“You don’t understand at all,” he said impatiently. “What would you do if you knew, absolutely knew, that everything was over, that all you had hoped for was impossible, that everything you had been striving for—that nothing was to come of it, nothing—no more illusions, no more dreams.” The last words seemed to stick in his mind, for presently he began to grow more excited. “It’s the dreaming that’s the best of all; and when that’s gone—when you can’t lie back at night and dream to yourself of doing something so great that the whole world comes crowding in to stare at it—a ‘Mona Lisa’ or a ‘Spring’ of Botticelli or——” He ended abruptly, with a curious sound that was not quite a laugh but more a bitter protest. “No, no—no more dreams, no more.”
On the other side of the wall the dancing had ended. With the approach of the weakening hour when the old year would yield its last breath, the company began to sing old-fashioned ballads—“Kathleen Mavourneen” and “The Lass o’ Lowrie.” He seemed suddenly to realize all that he had been revealing of the rebellion in his soul, for he turned toward her in a sudden antagonism.

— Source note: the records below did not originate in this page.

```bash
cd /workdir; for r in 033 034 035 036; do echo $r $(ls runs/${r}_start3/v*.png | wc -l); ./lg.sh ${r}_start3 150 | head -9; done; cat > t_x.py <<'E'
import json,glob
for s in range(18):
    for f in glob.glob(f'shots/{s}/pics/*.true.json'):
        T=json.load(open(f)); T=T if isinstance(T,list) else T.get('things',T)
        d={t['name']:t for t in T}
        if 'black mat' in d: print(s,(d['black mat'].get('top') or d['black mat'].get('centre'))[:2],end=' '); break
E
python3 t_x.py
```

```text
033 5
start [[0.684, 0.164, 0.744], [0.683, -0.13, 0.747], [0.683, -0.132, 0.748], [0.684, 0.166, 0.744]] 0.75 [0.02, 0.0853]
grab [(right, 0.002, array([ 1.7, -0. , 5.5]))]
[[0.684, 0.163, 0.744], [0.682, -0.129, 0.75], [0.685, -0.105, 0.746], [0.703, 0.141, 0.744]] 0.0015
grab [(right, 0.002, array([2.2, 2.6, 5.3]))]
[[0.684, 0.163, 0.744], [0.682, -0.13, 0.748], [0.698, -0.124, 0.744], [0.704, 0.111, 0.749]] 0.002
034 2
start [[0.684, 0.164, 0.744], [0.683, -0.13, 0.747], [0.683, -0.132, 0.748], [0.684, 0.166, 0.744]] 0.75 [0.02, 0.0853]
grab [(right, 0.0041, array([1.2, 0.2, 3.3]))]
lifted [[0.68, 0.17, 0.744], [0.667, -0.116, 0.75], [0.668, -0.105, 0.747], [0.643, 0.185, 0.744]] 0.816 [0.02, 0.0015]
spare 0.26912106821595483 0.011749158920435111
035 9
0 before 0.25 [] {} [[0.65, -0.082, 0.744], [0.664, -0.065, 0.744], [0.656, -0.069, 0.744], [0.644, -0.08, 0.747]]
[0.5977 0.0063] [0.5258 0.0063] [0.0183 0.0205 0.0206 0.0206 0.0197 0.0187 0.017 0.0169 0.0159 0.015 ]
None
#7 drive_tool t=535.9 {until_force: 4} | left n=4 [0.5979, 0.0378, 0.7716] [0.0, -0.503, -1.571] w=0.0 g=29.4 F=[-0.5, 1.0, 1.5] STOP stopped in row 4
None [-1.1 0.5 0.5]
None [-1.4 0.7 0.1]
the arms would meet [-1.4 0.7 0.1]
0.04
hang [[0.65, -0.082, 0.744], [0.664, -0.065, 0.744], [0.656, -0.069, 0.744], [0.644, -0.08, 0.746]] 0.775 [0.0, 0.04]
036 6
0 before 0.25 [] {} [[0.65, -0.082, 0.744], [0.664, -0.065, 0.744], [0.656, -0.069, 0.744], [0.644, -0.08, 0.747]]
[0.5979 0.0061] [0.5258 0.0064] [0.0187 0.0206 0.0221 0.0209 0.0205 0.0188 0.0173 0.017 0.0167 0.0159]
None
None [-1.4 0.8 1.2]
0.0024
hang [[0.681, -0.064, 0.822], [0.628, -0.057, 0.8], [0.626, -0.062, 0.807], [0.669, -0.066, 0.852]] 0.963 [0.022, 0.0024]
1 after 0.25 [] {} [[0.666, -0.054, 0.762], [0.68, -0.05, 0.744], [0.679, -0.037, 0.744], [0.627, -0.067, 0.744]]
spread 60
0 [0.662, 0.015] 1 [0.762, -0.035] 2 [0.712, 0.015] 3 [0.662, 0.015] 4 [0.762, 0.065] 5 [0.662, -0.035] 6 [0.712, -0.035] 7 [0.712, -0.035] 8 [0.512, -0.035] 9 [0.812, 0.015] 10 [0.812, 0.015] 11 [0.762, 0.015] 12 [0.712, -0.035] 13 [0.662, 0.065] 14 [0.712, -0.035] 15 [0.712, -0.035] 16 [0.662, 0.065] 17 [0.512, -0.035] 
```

“Here, I don’t like your sitting there making me talk!”
“I’m not making you,” she said. “It’s you who wanted me to be by you to-night.”
“That’s so,” he assented. He turned toward her with another touch of that shrewd, half-smiling cunning which he had shown when he had thought to frighten her before. “If you only knew——”
“That’s just what I don’t want,” she said quickly. “I don’t want to know.”
“Really?” he said, drawing back to watch her.
“It isn’t necessary.”
This answer seemed to satisfy him, for he forgot her presently, returning to the contemplation of the city below them.
“I suppose it’s almost time,” he said. “The whistles will be blowing soon.”